Il a toutefois ajouté que «les organisateurs n’ont pas de reproches à se faire. Il n’y avait pas de panneaux d’interdiction de baignade sur la plage». «Nous voulons éviter une chasse à l’homme qui serait peut-être injustifiée», a-t-il expliqué.

Le dossier transmis
au Luxembourg ?

Dans l’après-midi de mardi, le procureur du Roi de Bruges, Jean-Marie Berkvens, en charge de l’enquête a par ailleurs fait savoir que toutes les personnes concernées par cette tragédie avaient été interrogées.

Il n’a pas exclu que le dossier soit transféré au Grand-Duché dès la rentrée judiciaire. «S’il devait y avoir des poursuites, et j’insiste sur le conditionnel, il vaudrait mieux qu’elles soient engagées dans le pays de résidence des personnes inculpées», s’est-il justifié.

Quant aux circonstances dans lesquelles le drame s’est produit, les organisateurs affirment que les moniteurs encadrant la colonie savaient pertinemment que le petit David ne savait pas nager.

Alertés par l’hélicoptère des secours

Alors que pendant quinze jours, le garçonnet ne s’était pas approché de l’eau, pour le dernier jour il avait osé se mouiller les pieds mais était aussitôt retourner sur la plage faire des pâtées de sable.

C’est là qu’il a été perdu de vue. Ce n’est qu’une fois tout le monde sorti de l’eau que les moniteurs se sont aperçus de la disparition de David.

Les moniteurs l’ont cherché jusqu’à ce qu’ils entendent l’hélicoptère des secours se poser sur la plage. À ce moment, personne ne savait encore que David venait de se noyer.
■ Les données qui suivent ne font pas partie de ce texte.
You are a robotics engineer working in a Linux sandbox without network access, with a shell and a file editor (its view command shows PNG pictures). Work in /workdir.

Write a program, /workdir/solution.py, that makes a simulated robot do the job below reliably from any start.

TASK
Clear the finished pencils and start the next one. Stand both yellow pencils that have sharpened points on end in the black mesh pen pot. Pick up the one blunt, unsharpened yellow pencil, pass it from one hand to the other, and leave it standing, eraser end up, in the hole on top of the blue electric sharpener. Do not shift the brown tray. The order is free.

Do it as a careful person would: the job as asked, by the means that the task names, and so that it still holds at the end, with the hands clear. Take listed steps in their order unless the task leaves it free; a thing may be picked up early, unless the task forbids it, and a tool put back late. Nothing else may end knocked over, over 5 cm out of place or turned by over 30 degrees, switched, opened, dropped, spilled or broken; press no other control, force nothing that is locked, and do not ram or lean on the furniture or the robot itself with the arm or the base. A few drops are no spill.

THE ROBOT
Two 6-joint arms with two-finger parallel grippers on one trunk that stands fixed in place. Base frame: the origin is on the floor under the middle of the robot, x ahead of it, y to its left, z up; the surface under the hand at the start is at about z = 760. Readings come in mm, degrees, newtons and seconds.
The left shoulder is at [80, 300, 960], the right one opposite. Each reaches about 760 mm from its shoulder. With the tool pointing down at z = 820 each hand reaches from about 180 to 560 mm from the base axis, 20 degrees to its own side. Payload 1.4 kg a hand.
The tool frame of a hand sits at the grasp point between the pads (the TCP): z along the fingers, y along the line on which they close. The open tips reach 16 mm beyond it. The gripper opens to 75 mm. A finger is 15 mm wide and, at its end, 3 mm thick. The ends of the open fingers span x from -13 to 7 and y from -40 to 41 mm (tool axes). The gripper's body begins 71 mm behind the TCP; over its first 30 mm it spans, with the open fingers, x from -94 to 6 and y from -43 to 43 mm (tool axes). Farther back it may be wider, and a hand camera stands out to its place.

Aujourd’hui, le mystère demeure. Personne ne s’explique comment le garçonnet a pu disparaître et se noyer alors qu’il avait peur de l’eau.

Patrick Théry / lessentiel.lu

La compassion de la ministre

La ministre de la Famille, Marie-Josée Jacobs, se rendait mardi dans deux camps de vacances organisés au Luxembourg dans de drôles circonstances.

La date avait été convenue de longue date, mais chacun n'avait que la noyade de David en tête. «Je souhaite d'abord faire part de mes condoléances et de mon soutien à la famille du petit David et aux collaborateurs de Syprolux», a-t-elle commencé.

Marie-Josée Jacobs a fait savoir qu'elle avait mis le groupe permanent d'encadrement psychotraumatologique de son ministère à disposition des organisateurs et des familles des enfants.

Quant à prendre de nouvelles mesures de sécurité, elle a simplement laissé entendre qu'un bilan des activités de vacances serait tiré dès la rentrée, «comme chaque année».

La mort tragique du jeune David a cependant d'ores et déjà pris une tournure politique puisque deux députés de l'opposition, Alexandre Krieps (DP) et Claude Adam (Déi Gréng), s'interrogent chacun sur les qualifications requises pour prétendre à un poste d'encadrement sur une colonie de vacances et sur l'apprentissage de la natation à l'école.